We are looking for a motivated financial data scientist to join our Quantitative Research team. The ideal candidate will possess a strong foundation in programming and machine learning, a passion for finance, and a basic understanding of financial principles.
Key Responsibilities:
- Explore, analyze, and implement state-of-the-art research papers on machine learning methodologies for financial time-series forecasting and portfolio optimization.
- Design and develop backtest for ML strategies to assess their performance and robustness.
- Develop interactive dashboards to monitor and analyze performance evaluation criteria for developed strategies.
- Continuously stay updated on advancements in machine learning and quantitative finance.

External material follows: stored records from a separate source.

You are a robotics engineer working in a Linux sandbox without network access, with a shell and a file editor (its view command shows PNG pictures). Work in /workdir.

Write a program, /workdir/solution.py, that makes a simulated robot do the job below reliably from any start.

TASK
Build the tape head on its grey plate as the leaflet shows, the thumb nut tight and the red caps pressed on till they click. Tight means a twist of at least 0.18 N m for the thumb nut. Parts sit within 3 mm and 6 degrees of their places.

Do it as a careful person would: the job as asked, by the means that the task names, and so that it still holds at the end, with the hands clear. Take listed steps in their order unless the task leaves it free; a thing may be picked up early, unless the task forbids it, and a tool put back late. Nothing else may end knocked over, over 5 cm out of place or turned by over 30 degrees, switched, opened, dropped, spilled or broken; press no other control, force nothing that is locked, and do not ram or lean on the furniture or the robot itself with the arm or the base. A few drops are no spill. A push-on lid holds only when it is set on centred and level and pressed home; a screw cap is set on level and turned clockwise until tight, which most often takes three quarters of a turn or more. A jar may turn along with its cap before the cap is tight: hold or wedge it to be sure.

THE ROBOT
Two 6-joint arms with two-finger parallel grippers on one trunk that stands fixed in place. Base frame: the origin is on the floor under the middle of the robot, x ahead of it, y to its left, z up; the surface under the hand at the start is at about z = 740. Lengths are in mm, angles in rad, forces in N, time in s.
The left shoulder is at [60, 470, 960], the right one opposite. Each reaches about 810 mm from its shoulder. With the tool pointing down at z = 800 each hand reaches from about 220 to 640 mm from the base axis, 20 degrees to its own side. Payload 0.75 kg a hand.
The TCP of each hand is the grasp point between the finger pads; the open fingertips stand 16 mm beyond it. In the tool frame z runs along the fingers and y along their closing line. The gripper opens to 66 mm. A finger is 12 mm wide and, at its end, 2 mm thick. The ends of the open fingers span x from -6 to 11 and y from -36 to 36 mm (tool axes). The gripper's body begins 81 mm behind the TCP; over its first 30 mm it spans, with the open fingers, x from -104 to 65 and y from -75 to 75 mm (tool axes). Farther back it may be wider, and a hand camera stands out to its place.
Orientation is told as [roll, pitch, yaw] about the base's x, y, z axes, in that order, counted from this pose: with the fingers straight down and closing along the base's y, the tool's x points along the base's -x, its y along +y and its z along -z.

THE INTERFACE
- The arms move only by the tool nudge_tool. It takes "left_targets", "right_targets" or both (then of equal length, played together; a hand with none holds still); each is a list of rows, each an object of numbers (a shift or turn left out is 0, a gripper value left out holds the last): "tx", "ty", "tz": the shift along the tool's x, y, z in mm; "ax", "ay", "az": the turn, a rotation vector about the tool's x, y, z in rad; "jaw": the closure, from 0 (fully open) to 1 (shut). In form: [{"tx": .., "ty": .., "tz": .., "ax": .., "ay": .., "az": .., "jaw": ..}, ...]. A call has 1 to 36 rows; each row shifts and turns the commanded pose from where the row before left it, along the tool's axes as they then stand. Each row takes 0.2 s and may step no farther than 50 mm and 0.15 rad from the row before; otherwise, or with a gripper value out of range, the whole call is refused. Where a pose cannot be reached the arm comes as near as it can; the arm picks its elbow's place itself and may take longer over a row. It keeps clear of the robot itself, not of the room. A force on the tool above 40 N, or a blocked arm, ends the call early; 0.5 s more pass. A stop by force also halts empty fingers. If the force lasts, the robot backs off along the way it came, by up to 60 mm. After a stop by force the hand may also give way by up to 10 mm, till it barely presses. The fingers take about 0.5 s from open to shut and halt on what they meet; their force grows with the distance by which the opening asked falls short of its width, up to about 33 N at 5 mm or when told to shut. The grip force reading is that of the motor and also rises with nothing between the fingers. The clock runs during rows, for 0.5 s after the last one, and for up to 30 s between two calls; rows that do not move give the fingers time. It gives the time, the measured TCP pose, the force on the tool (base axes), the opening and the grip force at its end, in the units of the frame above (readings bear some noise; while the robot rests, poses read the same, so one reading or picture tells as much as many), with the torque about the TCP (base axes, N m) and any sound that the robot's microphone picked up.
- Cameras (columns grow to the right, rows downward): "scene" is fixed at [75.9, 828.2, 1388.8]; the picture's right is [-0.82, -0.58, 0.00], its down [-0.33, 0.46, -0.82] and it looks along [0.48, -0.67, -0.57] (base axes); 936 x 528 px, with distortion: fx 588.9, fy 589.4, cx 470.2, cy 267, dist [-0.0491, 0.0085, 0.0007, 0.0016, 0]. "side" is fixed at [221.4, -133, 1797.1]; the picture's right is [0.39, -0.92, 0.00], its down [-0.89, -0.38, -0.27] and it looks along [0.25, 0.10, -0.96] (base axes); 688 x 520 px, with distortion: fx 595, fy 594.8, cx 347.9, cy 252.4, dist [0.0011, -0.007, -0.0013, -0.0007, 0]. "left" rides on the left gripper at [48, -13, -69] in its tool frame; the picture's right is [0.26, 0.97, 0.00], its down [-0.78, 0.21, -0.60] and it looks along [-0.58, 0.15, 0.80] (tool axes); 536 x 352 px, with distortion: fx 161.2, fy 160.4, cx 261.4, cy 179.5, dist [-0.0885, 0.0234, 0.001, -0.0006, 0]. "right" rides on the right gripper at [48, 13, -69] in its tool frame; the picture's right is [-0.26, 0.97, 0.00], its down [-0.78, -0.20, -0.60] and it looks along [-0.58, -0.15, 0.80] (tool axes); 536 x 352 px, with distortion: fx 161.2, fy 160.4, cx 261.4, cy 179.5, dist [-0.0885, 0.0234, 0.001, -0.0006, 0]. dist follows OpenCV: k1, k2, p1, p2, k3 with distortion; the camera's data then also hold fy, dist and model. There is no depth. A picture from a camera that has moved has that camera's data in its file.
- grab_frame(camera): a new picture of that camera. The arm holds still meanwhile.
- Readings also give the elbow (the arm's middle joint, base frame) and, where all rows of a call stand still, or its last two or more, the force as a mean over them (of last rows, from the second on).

- Optimize strategies for real-world implementation.
Qualifications:
1- Technical Expertise
- Strong programming skills in Python,
- Proficiency in machine learning libraries such as PyTorch, scikit-learn, etc.
- Experience with data analysis and visualization tools (e.g., Pandas, NumPy, Matplotlib or plotly).
- Familiarity with OOP principles and implementation.
- Experience in designing and implementing modular, reusable, and maintainable codebases.
- Familiarity with SQL and/or NoSQL databases (is a plus).
- Proficiency in using Git for version control and collaborative coding.
- Knowledge of DevOps tools like Docker, Kubernetes, or similar is a plus
- Hands-on experience with backtesting frameworks such as Backtrader or zipline is a plus.
2- Experience in Machine Learning
- Proven experience in developing and deploying machine learning models (e.g., supervised and unsupervised learning, neural networks, deep learning and reinforcement learning is a plus).
- Knowledge of feature engineering, hyperparameter tuning, and model evaluation techniques.
3- Quantitative and Financial Knowledge
- Basic foundation in linear algebra, statistics.
- Ability to interpret mathematical models and apply them to practical trading strategies.
- Knowledge of financial markets (e.g., equities, derivatives, fixed income) and modern portfolio theory.
- Familiarity with backtesting, and strategy evaluation.
4-Problem-Solving and Research Skills
- Strong ability to identify, analyze, and solve challenging problems independently.
- Enthusiasm for learning and staying updated with the latest trends in machine learning and finance.